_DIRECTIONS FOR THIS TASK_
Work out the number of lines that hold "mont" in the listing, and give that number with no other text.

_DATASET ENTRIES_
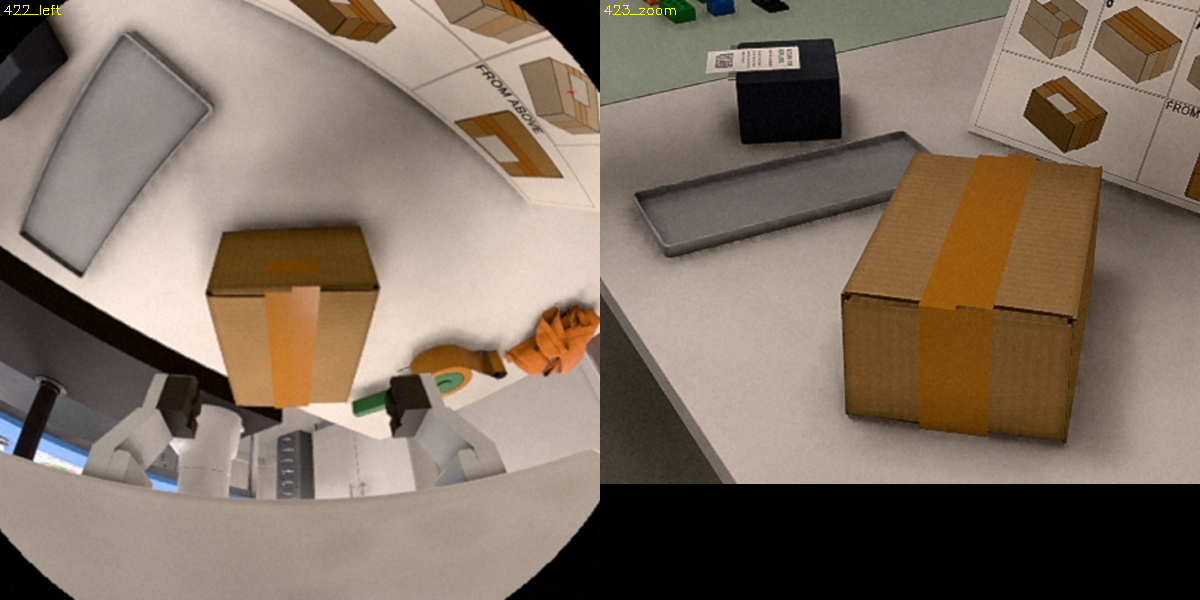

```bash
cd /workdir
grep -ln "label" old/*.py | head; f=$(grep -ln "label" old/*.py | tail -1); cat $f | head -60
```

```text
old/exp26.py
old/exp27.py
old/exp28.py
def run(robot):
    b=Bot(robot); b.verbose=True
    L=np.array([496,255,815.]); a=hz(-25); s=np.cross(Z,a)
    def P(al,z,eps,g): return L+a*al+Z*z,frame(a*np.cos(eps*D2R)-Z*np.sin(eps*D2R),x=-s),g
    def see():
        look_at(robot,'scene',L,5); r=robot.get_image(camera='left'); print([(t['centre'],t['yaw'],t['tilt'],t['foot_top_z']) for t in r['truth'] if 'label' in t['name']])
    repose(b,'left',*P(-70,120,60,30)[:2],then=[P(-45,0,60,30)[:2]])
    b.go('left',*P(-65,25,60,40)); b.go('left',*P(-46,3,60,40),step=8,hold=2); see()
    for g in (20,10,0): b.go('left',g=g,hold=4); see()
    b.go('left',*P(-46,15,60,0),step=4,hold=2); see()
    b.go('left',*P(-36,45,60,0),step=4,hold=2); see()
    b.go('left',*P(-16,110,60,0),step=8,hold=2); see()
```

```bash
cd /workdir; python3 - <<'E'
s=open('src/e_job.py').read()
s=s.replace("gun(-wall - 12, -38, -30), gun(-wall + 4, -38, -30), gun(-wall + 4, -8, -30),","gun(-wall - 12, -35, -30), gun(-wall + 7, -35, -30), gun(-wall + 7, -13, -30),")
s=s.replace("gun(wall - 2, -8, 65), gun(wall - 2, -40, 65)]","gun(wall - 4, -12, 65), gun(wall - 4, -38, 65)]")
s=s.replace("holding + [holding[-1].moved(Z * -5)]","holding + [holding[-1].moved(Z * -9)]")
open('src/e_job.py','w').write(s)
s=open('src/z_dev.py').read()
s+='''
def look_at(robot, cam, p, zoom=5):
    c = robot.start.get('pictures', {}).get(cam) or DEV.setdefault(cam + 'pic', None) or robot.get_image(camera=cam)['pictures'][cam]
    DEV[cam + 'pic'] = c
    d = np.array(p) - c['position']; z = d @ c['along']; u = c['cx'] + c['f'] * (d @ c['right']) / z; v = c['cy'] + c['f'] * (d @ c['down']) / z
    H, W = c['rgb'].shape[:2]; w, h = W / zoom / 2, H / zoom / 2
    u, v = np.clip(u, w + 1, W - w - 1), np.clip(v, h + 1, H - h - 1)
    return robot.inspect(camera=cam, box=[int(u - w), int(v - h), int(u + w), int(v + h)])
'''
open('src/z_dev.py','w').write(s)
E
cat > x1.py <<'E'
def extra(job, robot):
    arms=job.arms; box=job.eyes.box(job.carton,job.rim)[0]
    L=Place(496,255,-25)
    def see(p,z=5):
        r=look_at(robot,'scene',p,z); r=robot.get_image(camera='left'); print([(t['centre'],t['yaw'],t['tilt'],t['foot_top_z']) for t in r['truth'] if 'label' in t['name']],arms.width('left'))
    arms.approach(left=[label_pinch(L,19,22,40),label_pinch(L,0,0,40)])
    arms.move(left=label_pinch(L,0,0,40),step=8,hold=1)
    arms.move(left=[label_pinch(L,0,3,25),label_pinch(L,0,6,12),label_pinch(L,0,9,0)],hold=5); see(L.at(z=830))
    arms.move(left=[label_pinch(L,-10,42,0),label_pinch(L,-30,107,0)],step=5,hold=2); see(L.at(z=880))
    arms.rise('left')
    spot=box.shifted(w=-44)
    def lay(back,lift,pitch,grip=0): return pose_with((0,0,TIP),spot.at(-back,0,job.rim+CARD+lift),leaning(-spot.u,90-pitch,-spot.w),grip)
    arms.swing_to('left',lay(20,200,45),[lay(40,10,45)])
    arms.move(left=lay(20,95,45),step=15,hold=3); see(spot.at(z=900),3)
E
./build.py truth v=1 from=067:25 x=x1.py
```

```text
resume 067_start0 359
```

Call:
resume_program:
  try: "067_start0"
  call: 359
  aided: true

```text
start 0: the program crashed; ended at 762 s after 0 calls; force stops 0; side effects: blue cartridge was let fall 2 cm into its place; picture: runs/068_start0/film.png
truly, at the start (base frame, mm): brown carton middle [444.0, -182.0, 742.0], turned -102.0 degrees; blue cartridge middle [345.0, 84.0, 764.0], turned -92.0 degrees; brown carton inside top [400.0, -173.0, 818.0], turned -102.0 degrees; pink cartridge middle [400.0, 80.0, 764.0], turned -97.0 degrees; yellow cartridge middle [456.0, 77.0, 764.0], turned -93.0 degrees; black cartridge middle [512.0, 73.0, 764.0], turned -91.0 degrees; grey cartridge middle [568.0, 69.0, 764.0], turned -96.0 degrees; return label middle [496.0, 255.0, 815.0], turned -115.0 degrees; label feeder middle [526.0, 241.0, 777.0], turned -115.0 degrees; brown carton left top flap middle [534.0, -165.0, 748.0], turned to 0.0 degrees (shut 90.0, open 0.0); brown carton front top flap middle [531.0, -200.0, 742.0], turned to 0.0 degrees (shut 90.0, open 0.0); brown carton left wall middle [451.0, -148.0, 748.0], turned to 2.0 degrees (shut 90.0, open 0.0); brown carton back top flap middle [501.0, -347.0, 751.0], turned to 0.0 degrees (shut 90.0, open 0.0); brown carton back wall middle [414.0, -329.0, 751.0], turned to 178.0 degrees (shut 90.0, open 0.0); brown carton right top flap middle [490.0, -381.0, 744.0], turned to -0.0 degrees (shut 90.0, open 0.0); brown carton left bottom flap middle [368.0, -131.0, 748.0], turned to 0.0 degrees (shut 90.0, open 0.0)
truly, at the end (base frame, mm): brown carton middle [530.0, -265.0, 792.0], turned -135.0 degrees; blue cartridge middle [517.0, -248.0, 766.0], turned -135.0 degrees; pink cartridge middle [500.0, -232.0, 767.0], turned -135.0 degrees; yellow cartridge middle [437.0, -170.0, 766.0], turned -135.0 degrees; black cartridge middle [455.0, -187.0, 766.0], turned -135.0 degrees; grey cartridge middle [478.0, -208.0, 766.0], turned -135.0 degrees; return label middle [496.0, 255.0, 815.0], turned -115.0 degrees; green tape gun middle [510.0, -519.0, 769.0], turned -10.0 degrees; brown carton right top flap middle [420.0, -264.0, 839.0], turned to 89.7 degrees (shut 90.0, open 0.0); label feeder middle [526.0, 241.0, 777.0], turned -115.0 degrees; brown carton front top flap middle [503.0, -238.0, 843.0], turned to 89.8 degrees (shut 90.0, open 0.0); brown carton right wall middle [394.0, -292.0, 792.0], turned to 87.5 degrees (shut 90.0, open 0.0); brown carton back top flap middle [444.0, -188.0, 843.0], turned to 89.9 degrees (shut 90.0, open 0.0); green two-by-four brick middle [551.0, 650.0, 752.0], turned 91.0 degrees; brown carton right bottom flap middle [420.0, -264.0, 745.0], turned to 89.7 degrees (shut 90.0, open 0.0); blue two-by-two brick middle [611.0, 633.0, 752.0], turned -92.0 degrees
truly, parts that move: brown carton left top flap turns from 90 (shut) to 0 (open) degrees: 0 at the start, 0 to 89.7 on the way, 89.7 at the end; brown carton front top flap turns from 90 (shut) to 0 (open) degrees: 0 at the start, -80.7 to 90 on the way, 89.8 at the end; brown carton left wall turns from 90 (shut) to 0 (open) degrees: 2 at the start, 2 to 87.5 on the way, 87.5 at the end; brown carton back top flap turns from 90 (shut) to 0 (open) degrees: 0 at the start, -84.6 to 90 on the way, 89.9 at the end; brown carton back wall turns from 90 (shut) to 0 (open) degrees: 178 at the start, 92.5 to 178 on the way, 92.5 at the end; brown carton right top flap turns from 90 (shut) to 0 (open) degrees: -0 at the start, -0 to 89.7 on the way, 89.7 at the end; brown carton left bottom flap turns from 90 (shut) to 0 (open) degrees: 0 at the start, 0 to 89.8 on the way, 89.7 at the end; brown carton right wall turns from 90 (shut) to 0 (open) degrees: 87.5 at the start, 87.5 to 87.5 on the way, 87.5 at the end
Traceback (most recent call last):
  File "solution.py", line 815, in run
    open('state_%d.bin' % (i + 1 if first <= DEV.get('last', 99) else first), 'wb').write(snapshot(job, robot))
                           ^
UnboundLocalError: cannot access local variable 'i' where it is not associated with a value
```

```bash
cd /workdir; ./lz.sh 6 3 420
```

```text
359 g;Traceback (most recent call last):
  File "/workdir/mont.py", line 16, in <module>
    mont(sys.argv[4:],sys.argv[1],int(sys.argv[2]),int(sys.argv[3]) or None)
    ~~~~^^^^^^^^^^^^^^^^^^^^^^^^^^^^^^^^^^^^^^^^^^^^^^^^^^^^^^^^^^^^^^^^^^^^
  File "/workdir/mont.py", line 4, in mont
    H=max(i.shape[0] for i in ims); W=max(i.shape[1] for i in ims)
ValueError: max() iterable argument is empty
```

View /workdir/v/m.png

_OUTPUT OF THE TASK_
3